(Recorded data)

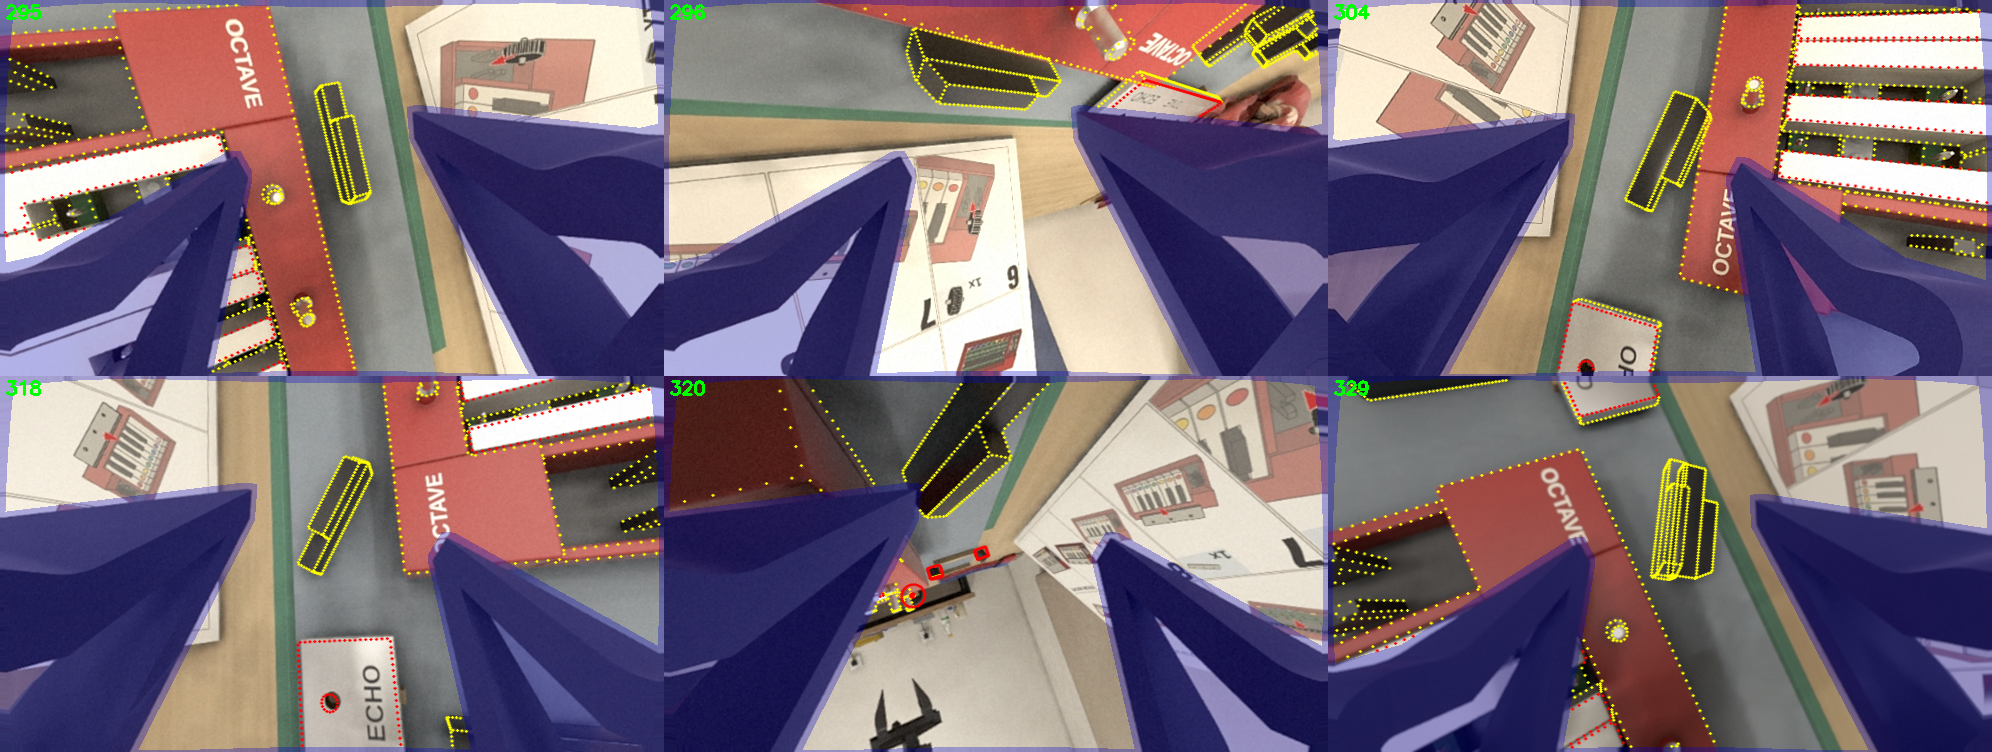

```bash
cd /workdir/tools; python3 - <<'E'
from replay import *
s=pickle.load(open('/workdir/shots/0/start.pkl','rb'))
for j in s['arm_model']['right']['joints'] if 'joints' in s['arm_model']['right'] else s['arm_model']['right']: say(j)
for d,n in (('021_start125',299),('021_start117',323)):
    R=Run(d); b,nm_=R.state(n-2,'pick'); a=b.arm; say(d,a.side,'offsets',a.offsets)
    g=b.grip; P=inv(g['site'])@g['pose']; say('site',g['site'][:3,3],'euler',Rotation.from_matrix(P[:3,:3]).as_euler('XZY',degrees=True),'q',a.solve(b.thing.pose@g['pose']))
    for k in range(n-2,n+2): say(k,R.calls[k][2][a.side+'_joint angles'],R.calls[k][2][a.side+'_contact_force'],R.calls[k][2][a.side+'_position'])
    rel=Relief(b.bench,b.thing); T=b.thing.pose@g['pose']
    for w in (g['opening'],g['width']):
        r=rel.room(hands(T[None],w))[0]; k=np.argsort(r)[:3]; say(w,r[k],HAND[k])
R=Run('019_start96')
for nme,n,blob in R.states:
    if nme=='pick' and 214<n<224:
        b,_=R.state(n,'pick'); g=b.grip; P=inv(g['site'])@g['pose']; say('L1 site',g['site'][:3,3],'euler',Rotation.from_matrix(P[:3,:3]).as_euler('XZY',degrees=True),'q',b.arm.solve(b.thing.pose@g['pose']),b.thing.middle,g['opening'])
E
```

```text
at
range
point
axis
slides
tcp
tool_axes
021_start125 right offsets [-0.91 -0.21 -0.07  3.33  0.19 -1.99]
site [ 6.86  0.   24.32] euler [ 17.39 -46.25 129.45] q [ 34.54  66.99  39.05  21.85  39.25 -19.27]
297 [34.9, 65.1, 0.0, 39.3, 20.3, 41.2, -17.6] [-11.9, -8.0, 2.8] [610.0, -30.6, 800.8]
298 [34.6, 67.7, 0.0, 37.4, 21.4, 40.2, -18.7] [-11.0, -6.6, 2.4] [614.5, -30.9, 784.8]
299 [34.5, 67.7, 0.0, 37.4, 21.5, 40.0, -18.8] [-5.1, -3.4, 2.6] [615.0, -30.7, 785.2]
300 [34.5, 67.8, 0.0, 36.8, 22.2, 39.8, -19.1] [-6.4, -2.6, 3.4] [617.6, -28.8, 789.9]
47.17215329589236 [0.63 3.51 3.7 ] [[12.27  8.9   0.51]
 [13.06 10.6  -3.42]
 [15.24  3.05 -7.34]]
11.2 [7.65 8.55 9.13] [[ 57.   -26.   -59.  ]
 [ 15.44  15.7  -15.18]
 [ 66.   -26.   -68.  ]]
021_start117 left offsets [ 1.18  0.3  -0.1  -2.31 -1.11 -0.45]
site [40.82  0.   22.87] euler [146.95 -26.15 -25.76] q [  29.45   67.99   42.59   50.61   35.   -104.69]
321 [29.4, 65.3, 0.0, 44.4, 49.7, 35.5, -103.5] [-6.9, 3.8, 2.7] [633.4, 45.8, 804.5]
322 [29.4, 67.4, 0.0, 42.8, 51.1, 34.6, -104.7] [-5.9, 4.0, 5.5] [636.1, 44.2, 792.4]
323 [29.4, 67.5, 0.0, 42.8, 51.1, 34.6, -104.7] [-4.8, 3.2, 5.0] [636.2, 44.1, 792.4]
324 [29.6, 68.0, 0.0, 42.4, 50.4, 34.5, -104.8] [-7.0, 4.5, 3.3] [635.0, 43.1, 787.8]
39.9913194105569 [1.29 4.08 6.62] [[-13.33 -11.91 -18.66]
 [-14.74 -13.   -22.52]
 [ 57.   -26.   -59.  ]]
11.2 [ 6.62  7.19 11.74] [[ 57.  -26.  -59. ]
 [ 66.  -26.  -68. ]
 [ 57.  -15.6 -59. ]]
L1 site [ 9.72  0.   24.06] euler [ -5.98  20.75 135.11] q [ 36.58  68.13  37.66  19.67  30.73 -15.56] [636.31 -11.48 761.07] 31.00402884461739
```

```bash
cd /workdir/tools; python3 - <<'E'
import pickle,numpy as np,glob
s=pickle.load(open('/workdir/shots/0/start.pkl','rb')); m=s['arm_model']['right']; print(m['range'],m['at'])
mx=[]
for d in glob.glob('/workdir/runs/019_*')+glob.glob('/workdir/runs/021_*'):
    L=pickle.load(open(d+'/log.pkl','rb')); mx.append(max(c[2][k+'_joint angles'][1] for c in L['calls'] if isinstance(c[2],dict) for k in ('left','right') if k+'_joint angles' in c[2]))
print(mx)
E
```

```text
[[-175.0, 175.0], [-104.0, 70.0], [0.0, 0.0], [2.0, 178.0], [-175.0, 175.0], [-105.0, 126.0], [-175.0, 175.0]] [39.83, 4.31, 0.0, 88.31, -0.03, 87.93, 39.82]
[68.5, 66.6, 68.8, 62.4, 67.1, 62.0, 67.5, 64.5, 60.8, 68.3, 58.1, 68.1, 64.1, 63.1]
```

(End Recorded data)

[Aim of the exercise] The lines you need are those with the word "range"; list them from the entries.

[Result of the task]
    for k in range(n-2,n+2): say(k,R.calls[k][2][a.side+'_joint angles'],R.calls[k][2][a.side+'_contact_force'],R.calls[k][2][a.side+'_position'])
range
s=pickle.load(open('/workdir/shots/0/start.pkl','rb')); m=s['arm_model']['right']; print(m['range'],m['at'])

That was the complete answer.